“The Turn-Off/Walk-Out Factor: How to Handle Mind Pollution,” New Era, June 1981, 26
“One cool summer evening when I was a freshman in college, I had a date with someone I really liked. I didn’t know him well, but I looked up to him a lot.
“When he came to pick me up for the movie, we walked to the theater, since he didn’t have a car. We had a great time getting to know each other better.
“Then the movie started. It was okay for the first ten minutes, but even though it had a PG rating, it started making me uncomfortable. The dialogue became more and more suggestive, and I started to sink lower and lower in my seat.
“And do you know what he did? Even though we’d only been there a short time, he turned to me and said, ‘I really don’t like this movie. Do you mind if we leave?’ He didn’t make a big deal over it, he just suggested we leave. I’ll always remember that date because of his integrity. That’s the kind of man I want to marry.”
Add to this true story countless others that are similar, and you come up with one alternative that many young LDS people are choosing: walking out, tuning out, turning off when movies, plays, radio, or television offend their standards.
Broadway has yet to see the likes again of a BYU performing group that stopped in to see a musical production while they were in New York City. Although many Broadway musicals are sheer fun and uplifting, this one made many in the group uncomfortable and prompted a mass exodus of BYU students halfway through the performance.
“I was proud of them for walking out, especially after they’d paid Broadway prices to get in,” said Bruce Olsen, who oversees the BYU entertainment groups. “It was such a contrast to the wholesome shows that they’d been putting on, they couldn’t tolerate the shock it gave them.
“We don’t do ourselves a favor by sitting in a production that would bring images or ideas into our lives that could degrade us or pollute our minds. I think it’s important for us to use the Spirit in deciding what we allow to go into our minds.”

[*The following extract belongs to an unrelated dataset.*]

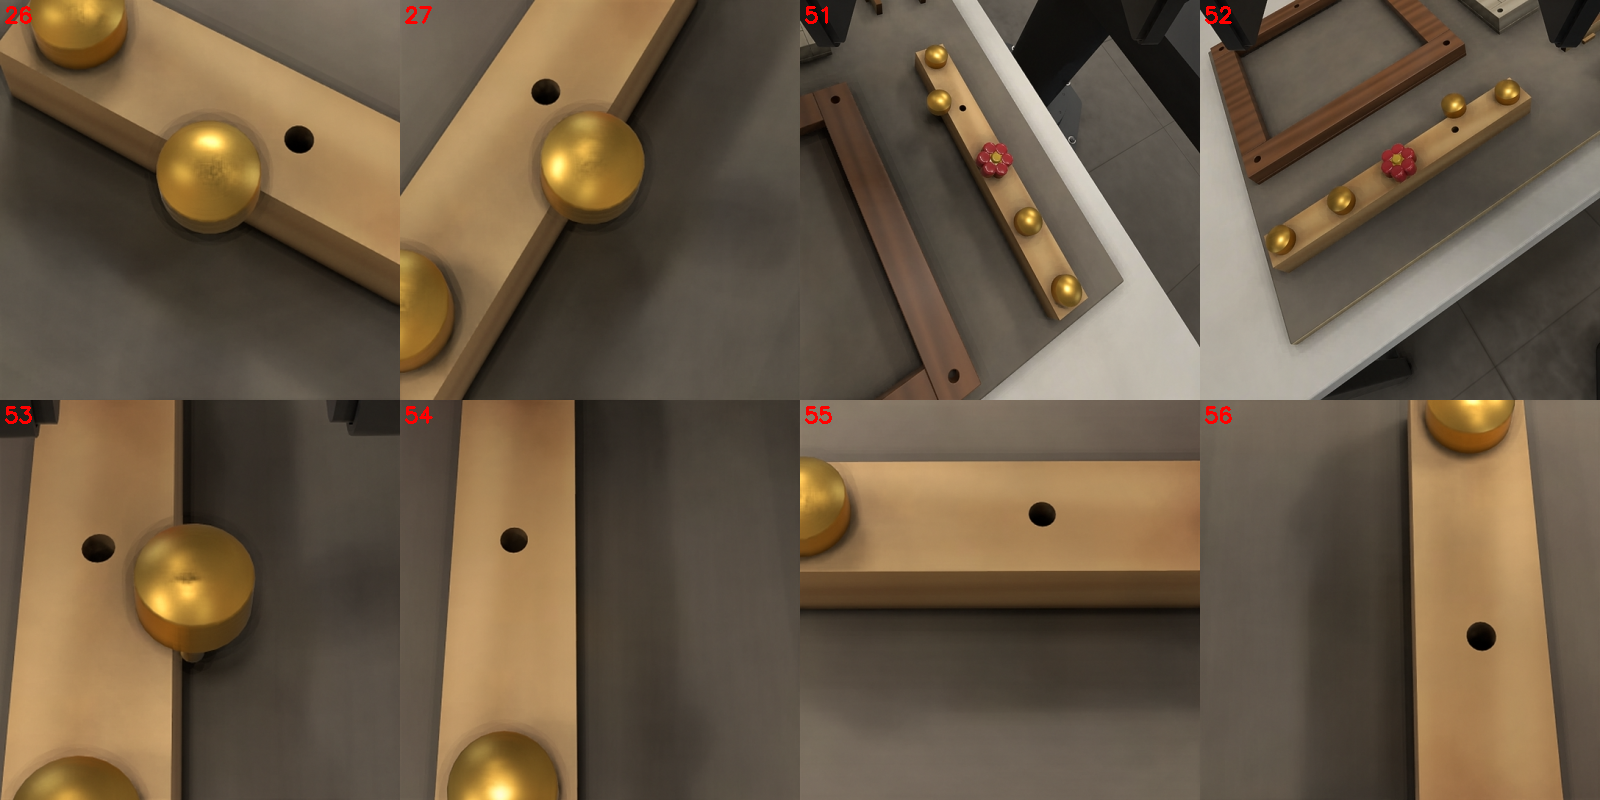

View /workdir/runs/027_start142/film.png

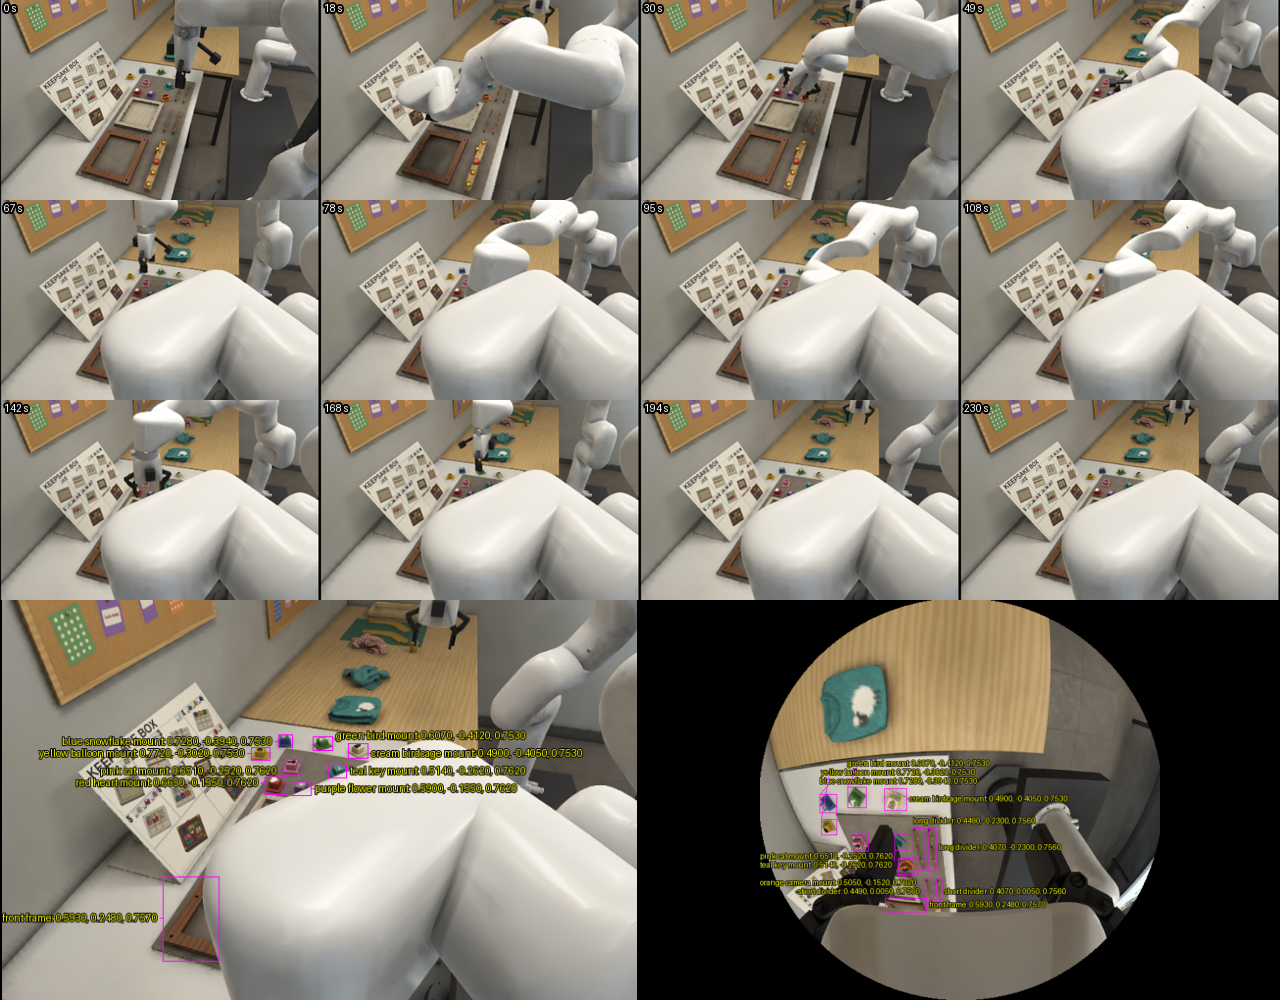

The ballroom dance team from BYU had a similar experience while in London. They had spent the day in temple sessions and were looking forward to spending the evening at a popular musical that had received rave reviews. Before the show was half over, the group was seen quietly leaving en masse.
“At first the group wondered, will we embarrass ourselves by walking out in the middle of the show?” said George Bowie, director of the tour. “But the musical was so distasteful, especially after we’d spent the day in the temple, that we just couldn’t stand staying there another minute, so we left. The ushers asked us why we were leaving, and we told them. They told us they respected us for it.”
What many of these people walking out are asking themselves is, how important is a movie or play or television show or song in the eternal scheme of things? Is it important enough to damage sensitivity to the Spirit, or to make a person more tolerant of immoral behavior, or to plant unvirtuous thoughts in his or her mind? Their actions spell out a resounding “No!”
But what if you’re with a group of friends who don’t want to leave a movie or play? By following what you believe, you may set an example for them. Don’t be afraid to take a stand. Wait out in the lobby until the show is finished, and who knows, you may find yourself joined by some others who were offended by the movie, too. Also, it’s a good idea to check out a movie or play as much as possible before to see if you’re walking into something that is known to be less than up to your standards.
Being choosy about what you will and won’t let into your mind applies to radio and television, too. It’s physically just as easy to change the channel or turn off the set as to walk out of a theater.
“I hadn’t thought much about the lyrics of songs on the radio until I went for a drive with a friend from Idaho Falls who kept punching the buttons on the car radio. ‘Some songs aren’t worth listening to,’ he said. He explained that if he wouldn’t want his mom to listen to the song, he wouldn’t either. Maybe that’s corny, but if it is, I’m for it. I’m a lot more selective about what I listen to now,” said one young woman from California.
Television can all too easily become the downfall of someone trying to avoid mind pollution. It’s easy to be mesmerized by what comes on the screen, or to be pulled along in the plot of a show. And since watching TV is not so formal an event as going to a movie or play, your guard may be down. Is it harder to turn off the TV than to walk out of a movie that you’ve gone to with some friends? That probably differs for different people. But consistently choosing to watch those programs that will affect your life positively will reap long-term benefits for you.
“My landlord was hooking up my TV set to the cable in my apartment, and the show that was playing as he tested the reception was very suggestive, so he said, ‘That’s junk’ and changed the channel,” said a young woman from Salt Lake City. “I never would have thought he would do that—but it helped me decide to do the same thing more often.”
What will you gain by being selective in what you watch or listen to? We’re told, “Let virtue garnish thy thoughts unceasingly; then shall thy confidence wax strong in the presence of God” (D&C 121:45). What you become is your reward—something that does matter a lot in the eternal scheme of things.